Muerto hace poco, en 2010, Samaranch ha sido una figura que ilustra bien los límites de la Transición democrática española. Miembro de la Falange, el empresario y político catalán realizó una brillante carrera política atravesando impunemente todas las etapas, desde el franquismo a la democracia. Fue, por ejemplo, tanto concejal de Deportes en el Ayuntamiento de Barcelona (1955-1962), organizando los II Juegos del Mediterráneo, como presidente del Comité Olímpico Internacional en los tiempos de las Olimpiadas de Barcelona del 1992. Samaranch es, por lo tanto, uno de los padres fundadores de Ciudad Meridiana, junto con la Banca Rothschild y el alcalde Porcioles.
La parte más antigua del barrio es la alta. Cuando empezó a ser habitada, el barrio no tenía ni calles, ni tiendas, ni transportes. El amigo que me introduce al barrio, acompañándome, me explica que en los años 80 Ciudad Meridiana era el reino del caballo y que su único gran camino de acceso, cuesta arriba siempre, estaba permanentemente vigilado para poder controlar a quien entrara; la policía, por su parte, nunca solía pisar el barrio. Por eso Fili, vecino de “La Meri” y presidente de la asociación de vecinos, dice que cuando escucha la gente quejarse de los inmigrantes, él siempre pregunta si no se acuerdan cómo estaba el barrio cuando sólo había españoles.

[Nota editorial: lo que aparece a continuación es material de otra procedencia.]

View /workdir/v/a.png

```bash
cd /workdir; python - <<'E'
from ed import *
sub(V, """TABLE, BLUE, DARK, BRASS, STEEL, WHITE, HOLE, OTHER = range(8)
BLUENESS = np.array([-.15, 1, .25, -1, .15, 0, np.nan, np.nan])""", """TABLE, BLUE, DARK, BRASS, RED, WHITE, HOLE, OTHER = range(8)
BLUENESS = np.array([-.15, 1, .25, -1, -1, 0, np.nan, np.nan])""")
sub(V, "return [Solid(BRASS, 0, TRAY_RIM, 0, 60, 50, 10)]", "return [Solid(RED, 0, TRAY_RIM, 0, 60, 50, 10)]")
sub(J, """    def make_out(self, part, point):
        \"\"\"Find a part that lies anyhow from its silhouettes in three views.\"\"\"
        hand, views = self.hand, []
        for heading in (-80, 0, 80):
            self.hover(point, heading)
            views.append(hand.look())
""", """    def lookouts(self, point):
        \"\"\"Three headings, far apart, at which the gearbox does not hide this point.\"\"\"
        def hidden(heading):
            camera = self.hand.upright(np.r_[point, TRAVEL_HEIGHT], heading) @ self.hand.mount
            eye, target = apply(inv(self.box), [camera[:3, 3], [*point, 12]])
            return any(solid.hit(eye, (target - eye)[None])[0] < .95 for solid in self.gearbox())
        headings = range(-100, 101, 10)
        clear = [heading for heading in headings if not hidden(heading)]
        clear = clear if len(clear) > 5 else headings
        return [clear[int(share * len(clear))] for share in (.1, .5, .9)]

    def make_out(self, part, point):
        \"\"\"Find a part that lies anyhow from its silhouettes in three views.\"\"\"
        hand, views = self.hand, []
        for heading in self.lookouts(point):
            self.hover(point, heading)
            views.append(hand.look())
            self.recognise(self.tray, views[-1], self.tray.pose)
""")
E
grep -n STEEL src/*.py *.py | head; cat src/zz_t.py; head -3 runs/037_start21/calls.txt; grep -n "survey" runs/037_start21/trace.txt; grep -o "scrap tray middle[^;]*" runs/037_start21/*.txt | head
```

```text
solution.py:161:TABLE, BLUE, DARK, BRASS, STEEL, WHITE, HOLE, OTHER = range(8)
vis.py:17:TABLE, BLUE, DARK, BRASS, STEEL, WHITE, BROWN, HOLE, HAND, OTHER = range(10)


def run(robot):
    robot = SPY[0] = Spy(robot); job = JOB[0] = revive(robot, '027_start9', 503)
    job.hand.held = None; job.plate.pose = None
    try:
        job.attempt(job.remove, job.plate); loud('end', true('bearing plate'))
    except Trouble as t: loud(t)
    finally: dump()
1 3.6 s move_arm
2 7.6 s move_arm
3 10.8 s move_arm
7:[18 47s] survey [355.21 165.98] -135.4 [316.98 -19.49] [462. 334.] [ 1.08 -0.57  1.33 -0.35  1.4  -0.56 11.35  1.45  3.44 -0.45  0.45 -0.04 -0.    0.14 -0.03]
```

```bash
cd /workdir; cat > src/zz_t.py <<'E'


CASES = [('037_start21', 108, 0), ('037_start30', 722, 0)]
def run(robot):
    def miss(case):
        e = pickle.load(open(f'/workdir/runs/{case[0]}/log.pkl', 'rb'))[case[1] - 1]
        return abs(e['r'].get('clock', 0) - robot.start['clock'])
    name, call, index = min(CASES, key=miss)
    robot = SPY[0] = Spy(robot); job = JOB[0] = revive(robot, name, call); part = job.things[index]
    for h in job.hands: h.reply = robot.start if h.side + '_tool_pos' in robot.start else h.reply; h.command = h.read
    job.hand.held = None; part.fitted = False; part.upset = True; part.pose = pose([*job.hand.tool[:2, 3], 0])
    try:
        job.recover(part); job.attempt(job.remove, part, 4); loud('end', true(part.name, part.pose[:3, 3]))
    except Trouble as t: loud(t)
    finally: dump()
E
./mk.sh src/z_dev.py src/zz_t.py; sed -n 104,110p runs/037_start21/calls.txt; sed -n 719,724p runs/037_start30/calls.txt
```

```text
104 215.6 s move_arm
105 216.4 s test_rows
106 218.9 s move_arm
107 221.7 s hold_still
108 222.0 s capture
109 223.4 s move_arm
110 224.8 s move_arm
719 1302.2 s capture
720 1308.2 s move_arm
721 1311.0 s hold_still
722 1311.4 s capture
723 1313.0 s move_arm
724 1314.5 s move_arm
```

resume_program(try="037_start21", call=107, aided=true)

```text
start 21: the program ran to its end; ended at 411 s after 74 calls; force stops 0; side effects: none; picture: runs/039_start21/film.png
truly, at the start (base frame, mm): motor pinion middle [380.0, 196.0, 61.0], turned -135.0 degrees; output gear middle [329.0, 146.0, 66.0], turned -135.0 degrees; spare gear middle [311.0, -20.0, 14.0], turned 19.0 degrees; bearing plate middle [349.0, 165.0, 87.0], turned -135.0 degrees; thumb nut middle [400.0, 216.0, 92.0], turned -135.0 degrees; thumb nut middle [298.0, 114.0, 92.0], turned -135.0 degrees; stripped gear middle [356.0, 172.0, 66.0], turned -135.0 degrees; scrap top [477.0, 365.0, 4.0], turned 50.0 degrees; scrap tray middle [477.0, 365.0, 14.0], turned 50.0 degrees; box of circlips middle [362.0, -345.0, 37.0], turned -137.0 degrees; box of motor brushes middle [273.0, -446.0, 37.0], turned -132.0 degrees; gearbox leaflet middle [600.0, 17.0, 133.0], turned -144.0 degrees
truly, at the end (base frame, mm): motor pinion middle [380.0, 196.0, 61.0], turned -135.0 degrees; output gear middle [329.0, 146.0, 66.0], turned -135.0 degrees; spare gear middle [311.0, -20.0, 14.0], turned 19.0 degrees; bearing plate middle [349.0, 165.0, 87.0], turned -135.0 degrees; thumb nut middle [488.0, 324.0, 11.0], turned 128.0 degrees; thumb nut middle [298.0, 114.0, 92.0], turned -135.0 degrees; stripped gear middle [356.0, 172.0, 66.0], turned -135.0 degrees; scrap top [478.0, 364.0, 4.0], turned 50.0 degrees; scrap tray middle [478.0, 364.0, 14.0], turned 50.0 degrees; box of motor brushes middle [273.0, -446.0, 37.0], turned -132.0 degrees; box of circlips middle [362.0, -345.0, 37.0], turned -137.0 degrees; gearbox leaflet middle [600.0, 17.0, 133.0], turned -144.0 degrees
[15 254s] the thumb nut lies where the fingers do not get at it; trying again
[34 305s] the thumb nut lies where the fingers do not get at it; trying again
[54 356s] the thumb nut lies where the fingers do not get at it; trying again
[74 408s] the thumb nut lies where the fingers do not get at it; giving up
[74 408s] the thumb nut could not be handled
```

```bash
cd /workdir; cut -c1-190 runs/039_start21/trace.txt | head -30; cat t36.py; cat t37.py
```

En la actualidad, la parte alta es la más degradada, con edificios que necesitan rehabilitaciones por problemas causados por la mala calidad de la construcción, a los que se añaden las infiltraciones de la humedad que vuelven malsanas las viviendas y causan patologías pulmonares, sobre todo entre los niños. Los bloques más nuevos, y mejor mantenidos, son en cambio los de la parte baja del barrio. A la diferencia de calidad de los edificios se corresponden diferencias a nivel de composición poblacional: la mayoría de los inmigrantes viven en los edificios viejos, mientras que en los nuevos se encuentran sobre todo familias autóctonas. Por otro lado, hay que recordar que la población inmigrante constituye más de un tercio de la población del barrio, frente a la media del 12,61% del resto de Barcelona (García Almirall 2010). Las nacionalidades presentes en Ciudad Meridiana van desde Ecuador, Honduras, Bolivia y República Dominicana a Nigeria, Camerún, Marruecos y Pakistán. Entre los vecinos autóctonos hay una componente que se identifica como gitana.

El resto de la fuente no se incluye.